It looks like a national divorce will be very difficult to avoid. On one side is the political establishment who look like they stole an election and who seem determined to dominate and impoverish the working class. This attempt to dominate has been going on for decades, as American manufacturing has been off-shored and millions of illegal workers have flooded the labor market. This combination of cheaper foreign and domestic labor has fattened corporate bottom lines but it has hollowed out entire regions (c.f. the "Rust Belt").
The Biden Administration looks to be dialing this up to 11, perhaps because they fear the 2022 elections when redistricting will eliminate a bunch of Democratic House seats. Or maybe they think that after stealing an election they don't have to respect the traditions of unity and governing in the interests of all citizens. But the agenda is radical indeed, not just banning oil drilling on federal lands but preventing oil drilling at all in the country.
Doubling the price of gasoline is a massively regressive tax. Combined with the loss of millions of jobs, it's hard to see how those on the losing end would want to stay in a union with a party who they suspect did not legitimately win the election, and who they seeing as governing illegitimately. And so to the "What comes next" part of the question. What will come next will be very, very messy. You see, we're not divided along "Red State/Blue State" lines, we're really all mixed together.
This is a map of the 2020 election returns by county. The size of the circles represents the number of votes for Joe Biden (blue) or Donald Trump (red). What you see are very few states that are almost all one color or another. A few, yes, but not many. And so to the breakup scenarios.
The Slovenian Option
On June 25, 1991 the province of Slovenia seceded from Yugoslavia. The Yugoslav People's Army (JNA) invaded the province but were defeated in a shockingly short 10 day conflict. Slovenian police blocked key road junctions and blockaded JNA barracks. The JNA forces never were able to establish unit or territorial cohesion. You could see something similar playing out in, say, West Virginia. Even though it is only an hour or so from Washington D.C. most of the state is very rough terrain. Local sheriffs would likely be able to block passage to unfriendly forces. The Slovenian option is the cleanest option, but is also the most limited - a fairly cohesive population (almost all red, almost no blue) combined with difficult terrain make this unlikely for most of the country.
The Croatian Option
Fighting in Croatia actually started before fighting broke out in Slovenia, when Serbs opposed to Croatian independence pre-emptively seceded from the province of Croatia. Things escalated and by the summer of 1991 it was a full scale shooting war between the JNA and the Croatian forces. This was no 10 day war; fighting continued into 1995 and much (perhaps most) of the ethnic Serb population became refugees. We might be able to term this the "Texan Option", where multiple enclaves of Blue voters exist in a sea of Red voting neighbors.
The Sarajevo Option
The siege of Sarajevo lasted four years and destroyed much of that city. It was famous for attacks on the civilian population, and indeed thousands of civilians were killed in the conflict by artillery and snipers, among other horsemen of the Apocalypse. This is what Civil War would look like in Atlanta, Detroit, Pittsburg, and Denver. The ugliness here will be proportional to just how hard the Democrats push the working class red state populations - and right now it looks like they want to push pretty hard.
The Mixed Option
Nothing says that these options are mutually exclusive. Indeed, they would probably all be seen although in different locales. But looking at the map it's hard to see a stable Blue government outside of New England/Mid-Atlantic and Pacific Coast.

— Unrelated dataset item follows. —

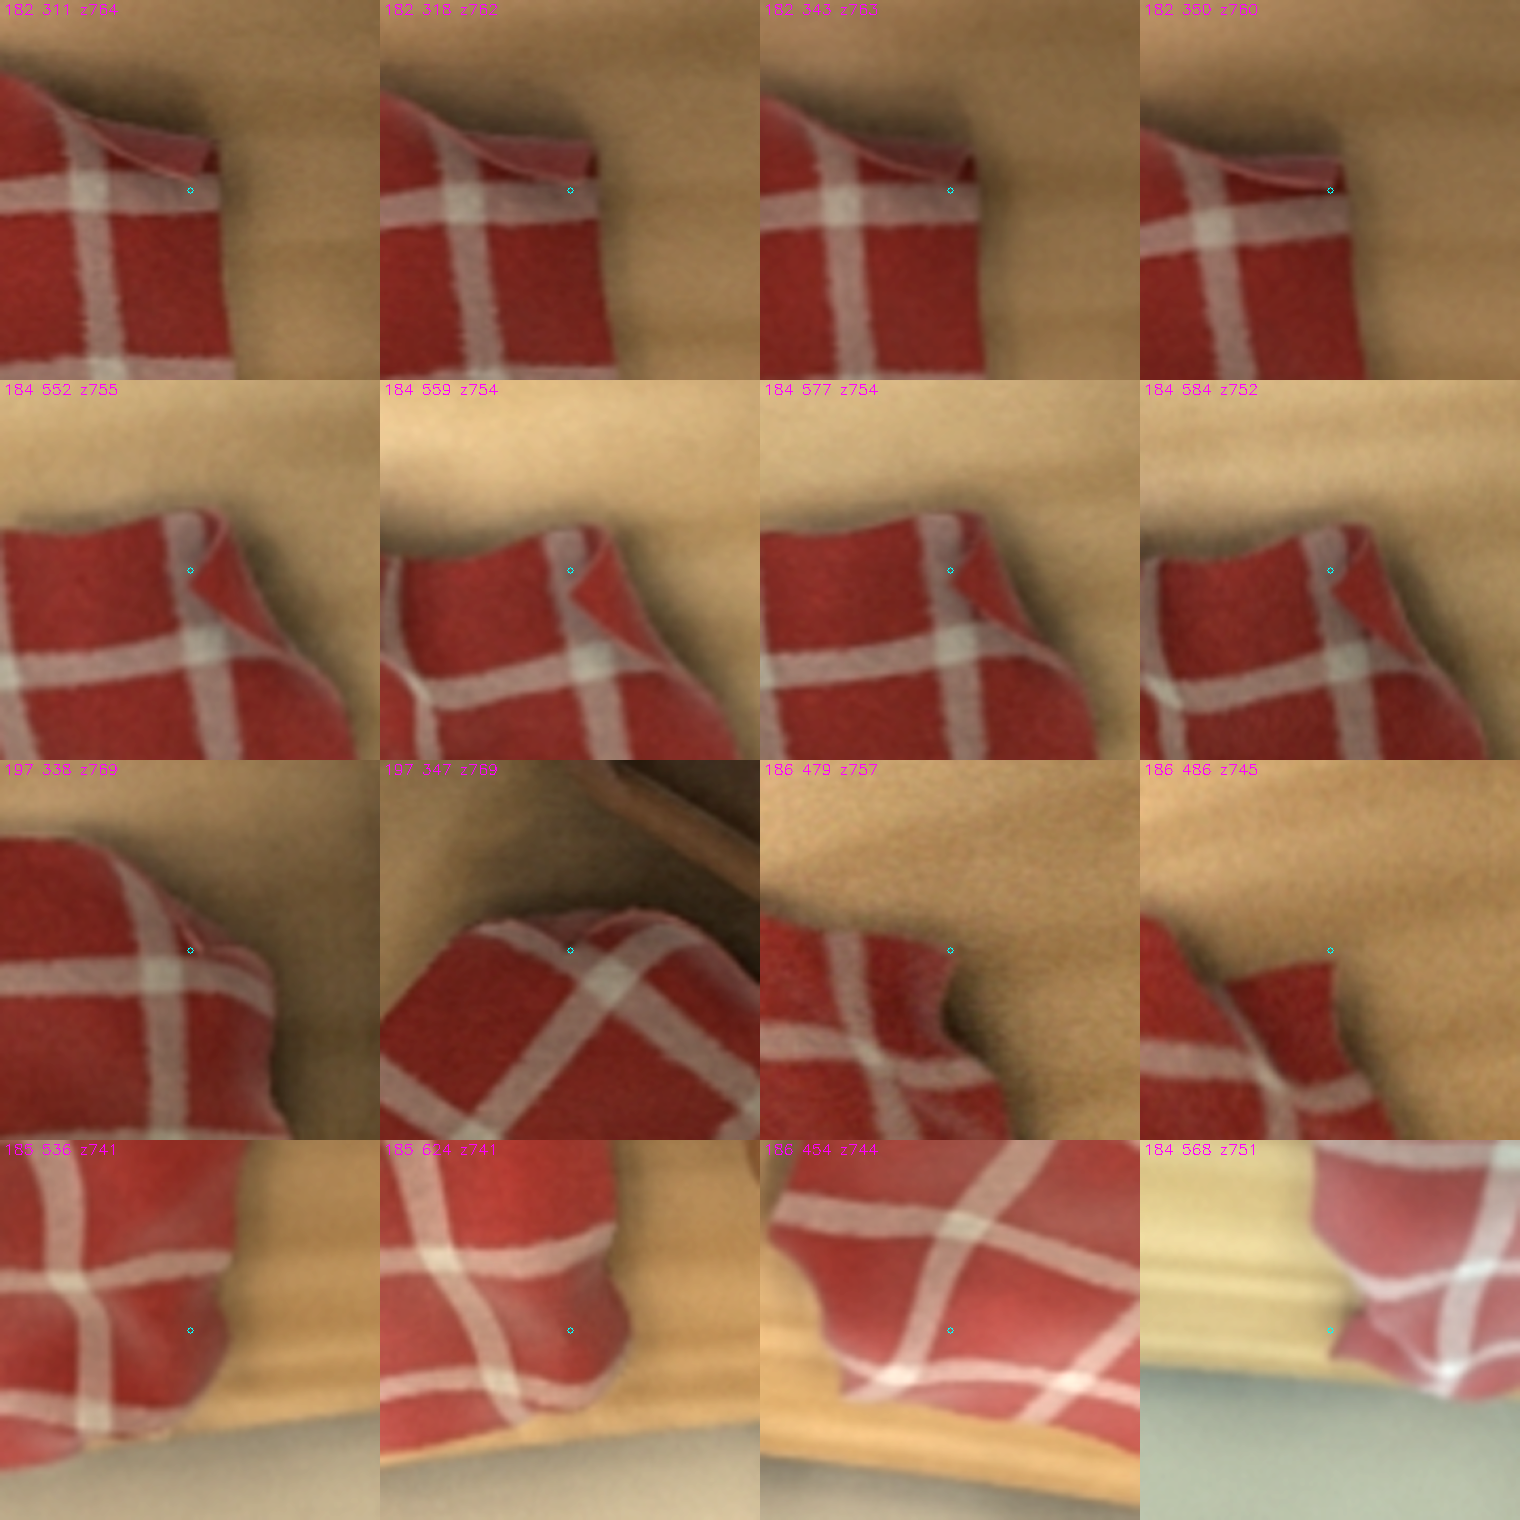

In Yugoslavia something like 150,000 dead and 4M refugees were the result, from a starting Yugoslav population of 24M. It's hard to extrapolate those losses into what we would see but it's hard to imagine that there would not be many millions - maybe tens of millions - of refugees and hundreds of thousands dead. That's quite a butcher's bill for today's Progressive Left who seemingly will not just leave half the country alone.